RBI likely to cut interest rates by 100 bps in FY21 to support growth, financial stability: Fitch Solutions
The RBI is likely to cut benchmark interest rate by another 100 bps in 2020-21 fiscal and continue to employ all policy tools at its disposal to support growth and financial stability to contain the impact of Covid-19 pandemic on the economy, Fith Solutions said Tuesday
New Delhi: The RBI is likely to cut benchmark interest rate by another 100 bps in 2020-21 fiscal and continue to employ all policy tools at its disposal to support growth and financial stability to contain the impact of COVID-19 pandemic on the economy, Fith Solutions said Tuesday.
The Reserve Bank of India (RBI) cut benchmark repurchase (repo) rate by 75 basis points and its reverse repurchase rate by 90 basis points at an emergency meeting on 27 March, bringing the rates to 4.40 percent and 4.00 percent, respectively, from 5.15 percent and 4.90 percent, previously.
In an outlook for India's interest rates, Fitch Solutions said an easing of inflation back within the RBI''s 2-6 percent target range will provide room for the RBI to ease monetary policy further over the course of the year to support the economy.
"We at Fitch Solutions expect the central bank to cut its policy rates by another 100 bps by end-FY2020/21 (April-March) as well as continue employing all policy tools at its disposal to support growth and financial stability as the economy gets severely hit by the COVID-19 pandemic," it said.
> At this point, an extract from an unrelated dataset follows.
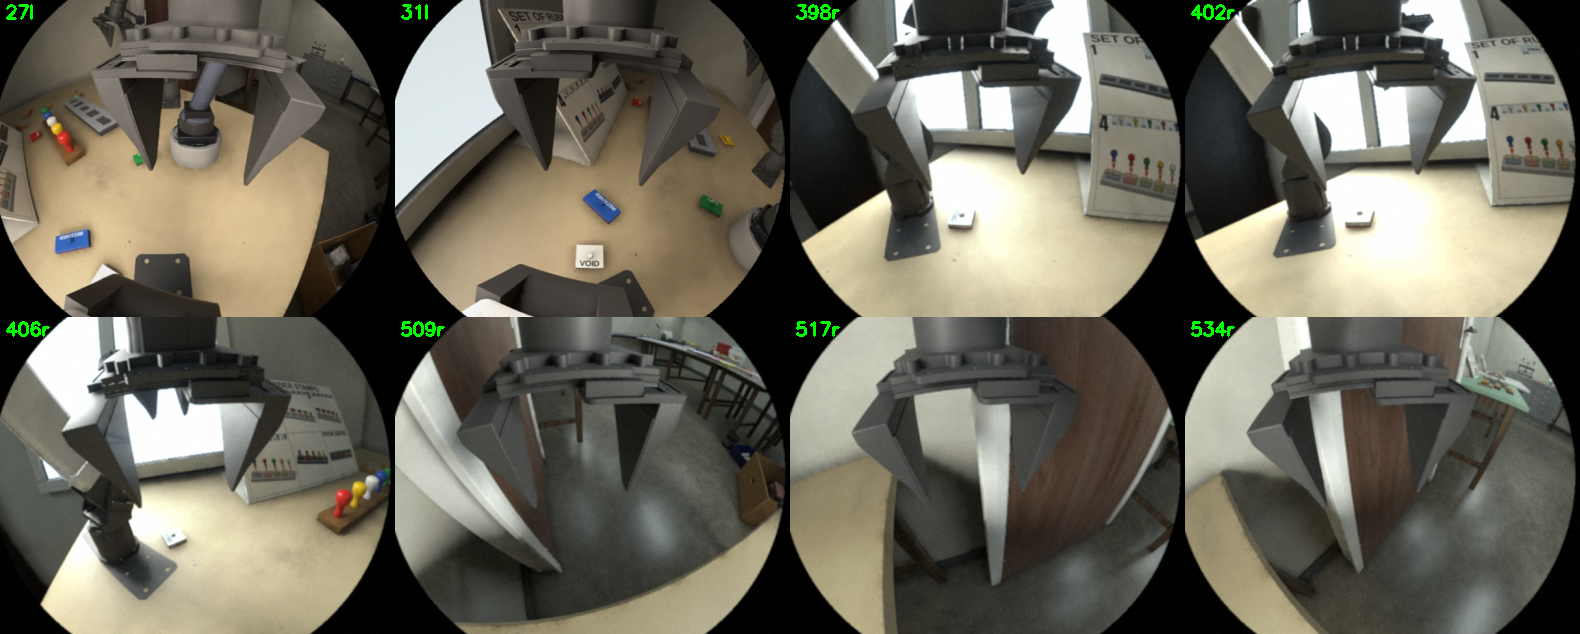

Additionally, it expects a sharp increase in government borrowing over the coming months to tighten credit conditions, this should see the RBI step in to lower rates through further cuts to its benchmark rates and increase its government bond purchases through open market repo operations.
"Growth will face significant headwinds over the coming quarters due to the COVID-19 impact and we have accordingly revised our FY2020/21 (April–March) real GDP growth forecast to 4.6 percent, from 5.4 percent previously, marking a slowdown from our estimate of 4.9 percent in FY2019/20, and we continue to flag downside risks to this view," it said. This would also provide the impetus for further monetary easing, it noted, adding that a weak growth outlook will prompt additional fiscal stimulus over the coming months.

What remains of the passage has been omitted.